Kak Ya Provel Etim Letom (How I ended this Summer) de Alexej Popogrebski
Une station polaire sur une île au milieu de l’Océan Arctique. Le soleil qui ne se couche pas. Sur cette île deux hommes, Serguei, un météorologue expérimenté en place depuis plusieurs années, et Pavel, un universitaire fraîchement diplomé en stage pour l’été. Les jours passent, rythmés par les relevés météorologiques, sans réelle communication entre les deux hommes, Pavel, les écouteurs vissés sur les oreilles, ne semble pas s’en plaindre. Jusqu’au moment ou Serguei s’absente quelques jours et qu’un message radio de la plus grande importance arrive pour lui.

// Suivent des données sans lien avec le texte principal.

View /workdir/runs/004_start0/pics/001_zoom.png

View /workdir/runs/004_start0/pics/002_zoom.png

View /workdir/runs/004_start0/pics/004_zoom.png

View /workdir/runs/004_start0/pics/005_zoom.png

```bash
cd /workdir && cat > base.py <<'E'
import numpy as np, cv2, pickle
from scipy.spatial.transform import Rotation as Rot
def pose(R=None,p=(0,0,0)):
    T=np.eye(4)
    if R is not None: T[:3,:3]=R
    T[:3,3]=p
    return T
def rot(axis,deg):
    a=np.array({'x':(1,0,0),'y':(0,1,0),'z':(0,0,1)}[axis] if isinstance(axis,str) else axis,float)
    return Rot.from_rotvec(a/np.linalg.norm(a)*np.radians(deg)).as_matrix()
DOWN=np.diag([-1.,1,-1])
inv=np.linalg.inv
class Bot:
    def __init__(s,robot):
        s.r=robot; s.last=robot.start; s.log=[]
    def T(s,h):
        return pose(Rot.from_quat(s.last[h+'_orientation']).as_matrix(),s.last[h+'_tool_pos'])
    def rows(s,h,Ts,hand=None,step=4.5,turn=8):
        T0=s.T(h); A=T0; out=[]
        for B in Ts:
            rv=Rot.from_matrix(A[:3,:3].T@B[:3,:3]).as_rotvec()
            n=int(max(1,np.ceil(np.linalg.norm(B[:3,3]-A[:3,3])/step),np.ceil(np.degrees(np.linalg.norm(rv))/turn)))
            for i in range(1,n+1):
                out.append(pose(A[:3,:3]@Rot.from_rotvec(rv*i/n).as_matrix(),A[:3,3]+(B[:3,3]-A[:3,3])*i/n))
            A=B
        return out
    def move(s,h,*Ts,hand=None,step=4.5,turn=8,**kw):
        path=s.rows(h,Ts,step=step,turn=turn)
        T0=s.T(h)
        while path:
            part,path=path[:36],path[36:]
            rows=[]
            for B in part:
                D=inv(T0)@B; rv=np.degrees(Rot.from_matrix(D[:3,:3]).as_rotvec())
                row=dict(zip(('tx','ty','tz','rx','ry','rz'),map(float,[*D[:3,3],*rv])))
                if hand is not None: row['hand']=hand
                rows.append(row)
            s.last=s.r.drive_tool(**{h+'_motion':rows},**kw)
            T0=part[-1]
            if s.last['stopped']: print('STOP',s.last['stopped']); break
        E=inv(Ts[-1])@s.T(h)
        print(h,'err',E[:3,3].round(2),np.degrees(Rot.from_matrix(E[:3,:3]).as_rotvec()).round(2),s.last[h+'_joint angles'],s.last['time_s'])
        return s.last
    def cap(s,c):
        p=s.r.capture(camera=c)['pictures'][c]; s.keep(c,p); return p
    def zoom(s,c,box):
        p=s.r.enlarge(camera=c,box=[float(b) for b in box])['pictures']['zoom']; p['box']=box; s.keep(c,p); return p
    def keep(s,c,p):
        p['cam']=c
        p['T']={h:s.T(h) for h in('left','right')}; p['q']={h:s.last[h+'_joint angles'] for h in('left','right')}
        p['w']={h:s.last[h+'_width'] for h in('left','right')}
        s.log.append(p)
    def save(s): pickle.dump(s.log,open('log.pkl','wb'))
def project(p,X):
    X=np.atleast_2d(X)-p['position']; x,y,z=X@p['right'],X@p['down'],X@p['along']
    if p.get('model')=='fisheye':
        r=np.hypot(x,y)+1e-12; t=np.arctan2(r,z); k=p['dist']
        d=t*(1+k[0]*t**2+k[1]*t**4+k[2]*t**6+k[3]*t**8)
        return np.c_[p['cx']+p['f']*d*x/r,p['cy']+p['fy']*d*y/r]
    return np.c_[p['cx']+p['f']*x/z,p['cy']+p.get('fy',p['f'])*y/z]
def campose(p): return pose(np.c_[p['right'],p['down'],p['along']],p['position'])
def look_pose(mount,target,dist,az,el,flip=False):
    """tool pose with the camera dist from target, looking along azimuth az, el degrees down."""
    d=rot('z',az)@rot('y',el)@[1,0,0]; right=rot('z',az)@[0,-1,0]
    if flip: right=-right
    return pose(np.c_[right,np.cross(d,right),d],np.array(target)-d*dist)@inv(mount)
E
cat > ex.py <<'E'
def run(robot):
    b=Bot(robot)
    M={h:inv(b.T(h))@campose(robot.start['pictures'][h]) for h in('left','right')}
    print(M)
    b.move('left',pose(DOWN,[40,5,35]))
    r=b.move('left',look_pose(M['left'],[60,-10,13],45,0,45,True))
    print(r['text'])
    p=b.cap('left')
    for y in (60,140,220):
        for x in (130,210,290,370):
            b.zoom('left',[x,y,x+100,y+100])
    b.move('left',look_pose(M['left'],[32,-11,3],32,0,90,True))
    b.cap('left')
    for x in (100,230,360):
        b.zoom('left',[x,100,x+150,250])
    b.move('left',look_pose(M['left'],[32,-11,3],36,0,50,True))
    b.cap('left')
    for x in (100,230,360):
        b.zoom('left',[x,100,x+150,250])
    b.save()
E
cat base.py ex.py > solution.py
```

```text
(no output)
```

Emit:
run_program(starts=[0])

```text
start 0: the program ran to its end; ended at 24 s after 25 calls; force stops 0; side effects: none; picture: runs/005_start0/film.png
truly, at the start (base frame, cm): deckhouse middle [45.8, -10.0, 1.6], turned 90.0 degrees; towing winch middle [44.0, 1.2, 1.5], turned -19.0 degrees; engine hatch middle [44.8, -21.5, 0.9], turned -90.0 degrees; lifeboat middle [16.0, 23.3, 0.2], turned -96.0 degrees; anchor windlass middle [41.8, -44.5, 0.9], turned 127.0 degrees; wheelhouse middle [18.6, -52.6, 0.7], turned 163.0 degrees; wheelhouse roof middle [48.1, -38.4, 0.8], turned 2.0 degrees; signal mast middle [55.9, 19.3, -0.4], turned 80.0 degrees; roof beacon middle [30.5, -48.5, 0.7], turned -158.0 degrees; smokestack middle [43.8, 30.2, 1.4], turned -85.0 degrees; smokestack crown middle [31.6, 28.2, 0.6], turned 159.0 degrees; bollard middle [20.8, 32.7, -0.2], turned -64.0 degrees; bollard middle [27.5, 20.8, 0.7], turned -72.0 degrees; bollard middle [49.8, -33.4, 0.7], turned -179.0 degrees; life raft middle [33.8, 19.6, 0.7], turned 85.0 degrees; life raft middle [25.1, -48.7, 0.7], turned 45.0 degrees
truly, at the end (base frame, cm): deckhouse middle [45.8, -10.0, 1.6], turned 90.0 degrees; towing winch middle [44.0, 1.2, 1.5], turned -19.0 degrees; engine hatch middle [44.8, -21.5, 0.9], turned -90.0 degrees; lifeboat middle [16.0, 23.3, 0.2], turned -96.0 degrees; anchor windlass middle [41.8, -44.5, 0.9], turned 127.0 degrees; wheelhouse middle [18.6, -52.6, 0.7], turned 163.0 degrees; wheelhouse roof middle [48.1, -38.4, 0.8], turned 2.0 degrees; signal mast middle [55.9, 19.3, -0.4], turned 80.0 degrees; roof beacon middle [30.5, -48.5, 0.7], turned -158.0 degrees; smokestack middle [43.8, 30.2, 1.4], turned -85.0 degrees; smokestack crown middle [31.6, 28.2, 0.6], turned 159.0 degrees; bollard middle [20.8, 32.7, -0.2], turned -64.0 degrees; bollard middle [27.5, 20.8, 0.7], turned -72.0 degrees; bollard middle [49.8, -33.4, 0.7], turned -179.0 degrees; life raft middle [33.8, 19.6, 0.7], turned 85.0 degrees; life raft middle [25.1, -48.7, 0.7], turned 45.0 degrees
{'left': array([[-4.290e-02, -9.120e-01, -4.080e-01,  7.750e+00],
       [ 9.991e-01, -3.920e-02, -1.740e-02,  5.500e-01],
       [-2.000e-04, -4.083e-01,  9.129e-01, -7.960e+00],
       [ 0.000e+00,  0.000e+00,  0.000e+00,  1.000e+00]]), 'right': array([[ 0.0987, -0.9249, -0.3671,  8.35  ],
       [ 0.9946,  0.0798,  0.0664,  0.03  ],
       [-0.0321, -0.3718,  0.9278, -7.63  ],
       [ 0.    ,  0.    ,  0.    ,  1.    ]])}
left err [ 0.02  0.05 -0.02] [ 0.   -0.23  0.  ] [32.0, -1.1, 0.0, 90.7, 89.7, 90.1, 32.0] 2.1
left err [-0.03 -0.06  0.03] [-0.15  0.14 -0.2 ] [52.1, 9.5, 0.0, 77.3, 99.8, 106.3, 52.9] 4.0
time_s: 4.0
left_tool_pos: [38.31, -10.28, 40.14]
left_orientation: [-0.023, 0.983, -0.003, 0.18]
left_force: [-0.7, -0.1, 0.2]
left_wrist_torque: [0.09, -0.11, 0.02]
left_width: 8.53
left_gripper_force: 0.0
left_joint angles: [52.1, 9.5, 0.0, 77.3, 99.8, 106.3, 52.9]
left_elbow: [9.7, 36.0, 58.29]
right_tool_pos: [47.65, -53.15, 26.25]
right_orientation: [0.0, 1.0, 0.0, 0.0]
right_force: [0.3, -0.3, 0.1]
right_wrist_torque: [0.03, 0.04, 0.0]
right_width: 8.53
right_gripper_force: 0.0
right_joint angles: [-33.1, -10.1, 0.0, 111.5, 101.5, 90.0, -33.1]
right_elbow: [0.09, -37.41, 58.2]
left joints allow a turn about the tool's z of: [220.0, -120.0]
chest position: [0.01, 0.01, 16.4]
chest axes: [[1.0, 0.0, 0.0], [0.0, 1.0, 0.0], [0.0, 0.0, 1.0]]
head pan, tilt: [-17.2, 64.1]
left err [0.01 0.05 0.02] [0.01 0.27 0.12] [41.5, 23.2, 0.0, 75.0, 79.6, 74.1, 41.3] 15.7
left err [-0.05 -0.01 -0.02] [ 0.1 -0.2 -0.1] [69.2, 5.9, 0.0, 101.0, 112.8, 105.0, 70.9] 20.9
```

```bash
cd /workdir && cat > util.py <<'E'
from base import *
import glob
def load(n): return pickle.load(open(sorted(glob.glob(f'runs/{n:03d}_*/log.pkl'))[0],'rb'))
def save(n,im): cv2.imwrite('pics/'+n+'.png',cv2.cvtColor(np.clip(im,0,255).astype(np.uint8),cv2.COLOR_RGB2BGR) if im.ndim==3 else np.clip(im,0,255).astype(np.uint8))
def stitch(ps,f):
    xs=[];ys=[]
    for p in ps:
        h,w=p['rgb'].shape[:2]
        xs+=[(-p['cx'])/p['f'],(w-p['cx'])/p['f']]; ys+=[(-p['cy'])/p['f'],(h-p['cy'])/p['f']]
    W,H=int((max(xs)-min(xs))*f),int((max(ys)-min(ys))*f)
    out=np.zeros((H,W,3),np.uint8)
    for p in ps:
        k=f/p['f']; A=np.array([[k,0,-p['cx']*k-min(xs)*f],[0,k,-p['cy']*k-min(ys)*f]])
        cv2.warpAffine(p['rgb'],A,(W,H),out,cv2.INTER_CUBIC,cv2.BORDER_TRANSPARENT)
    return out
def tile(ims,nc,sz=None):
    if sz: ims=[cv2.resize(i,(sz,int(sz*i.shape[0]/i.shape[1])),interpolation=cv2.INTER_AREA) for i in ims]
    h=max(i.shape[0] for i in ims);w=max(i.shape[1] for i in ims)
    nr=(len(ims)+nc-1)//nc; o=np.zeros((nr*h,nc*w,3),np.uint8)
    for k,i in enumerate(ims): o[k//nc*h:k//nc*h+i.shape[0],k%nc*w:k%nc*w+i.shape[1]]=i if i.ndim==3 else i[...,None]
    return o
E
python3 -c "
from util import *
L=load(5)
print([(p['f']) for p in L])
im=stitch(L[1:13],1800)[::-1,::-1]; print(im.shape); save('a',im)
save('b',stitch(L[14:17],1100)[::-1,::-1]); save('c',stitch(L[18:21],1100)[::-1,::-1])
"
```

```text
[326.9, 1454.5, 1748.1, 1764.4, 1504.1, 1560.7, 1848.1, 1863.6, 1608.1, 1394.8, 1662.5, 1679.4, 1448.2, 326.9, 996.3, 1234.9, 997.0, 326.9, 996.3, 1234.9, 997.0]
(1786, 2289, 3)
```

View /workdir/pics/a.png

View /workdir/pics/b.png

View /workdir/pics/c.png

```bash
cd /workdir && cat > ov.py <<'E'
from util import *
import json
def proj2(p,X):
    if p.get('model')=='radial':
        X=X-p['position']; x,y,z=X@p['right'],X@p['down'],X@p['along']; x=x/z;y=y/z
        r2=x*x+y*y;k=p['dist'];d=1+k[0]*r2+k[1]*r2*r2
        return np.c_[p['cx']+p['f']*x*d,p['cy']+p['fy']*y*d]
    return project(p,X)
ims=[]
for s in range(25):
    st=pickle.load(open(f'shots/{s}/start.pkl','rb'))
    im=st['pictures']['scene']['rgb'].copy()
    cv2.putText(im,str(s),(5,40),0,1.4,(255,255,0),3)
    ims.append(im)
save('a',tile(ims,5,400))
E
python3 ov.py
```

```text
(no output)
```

Pavel ne va pas oser le lui transmettre à son retour et même tout faire pour qu’il ne le reçoive pas avant l’arrivée du bateau qui doit les ramener sur le continent. Or au bout de quelques jours il apprend que le bateau est bloqué par un iceberg et ne pourra les atteindre avant plusieurs mois et, rongé par le stress, finit par jeter le contenu du message au visage de Sergei. Alexej Popogrebski signe un film en deux parties, avant et après la révélation du message. Une exposition des lieux, des personnages, des conditions climatiques extrèmes, de la stérilité et des dangers de l’île suivie d’un exercice de survie en terrain et compagnie hostiles. Comme le dit Serguei à Pavel au début du film, ici point de dilettantisme, les choses sont sérieuses et des hommes sont morts sur cette île. Un thriller psychologique se met alors en place qui réveille la première partie un peu longuette. Le film est d’une extrème apreté, à l’image du décor qui semble lui-même peu à peu déteindre sur les hommes qui y habitent. Sergei est un roc, dur, sans compromis, ni prises et Pavel va devoir faire de même s’il veut survivre. Tant et si bien que les très belles images de fin arrivent pour les spectateurs comme le bateau tant attendu par Pavel.
Carine Filloux
États-Unis, 2024
De Rose Glass
Lou, gérante solitaire d'une salle de sport, tombe éperdument amoureuse de Jackie, une ...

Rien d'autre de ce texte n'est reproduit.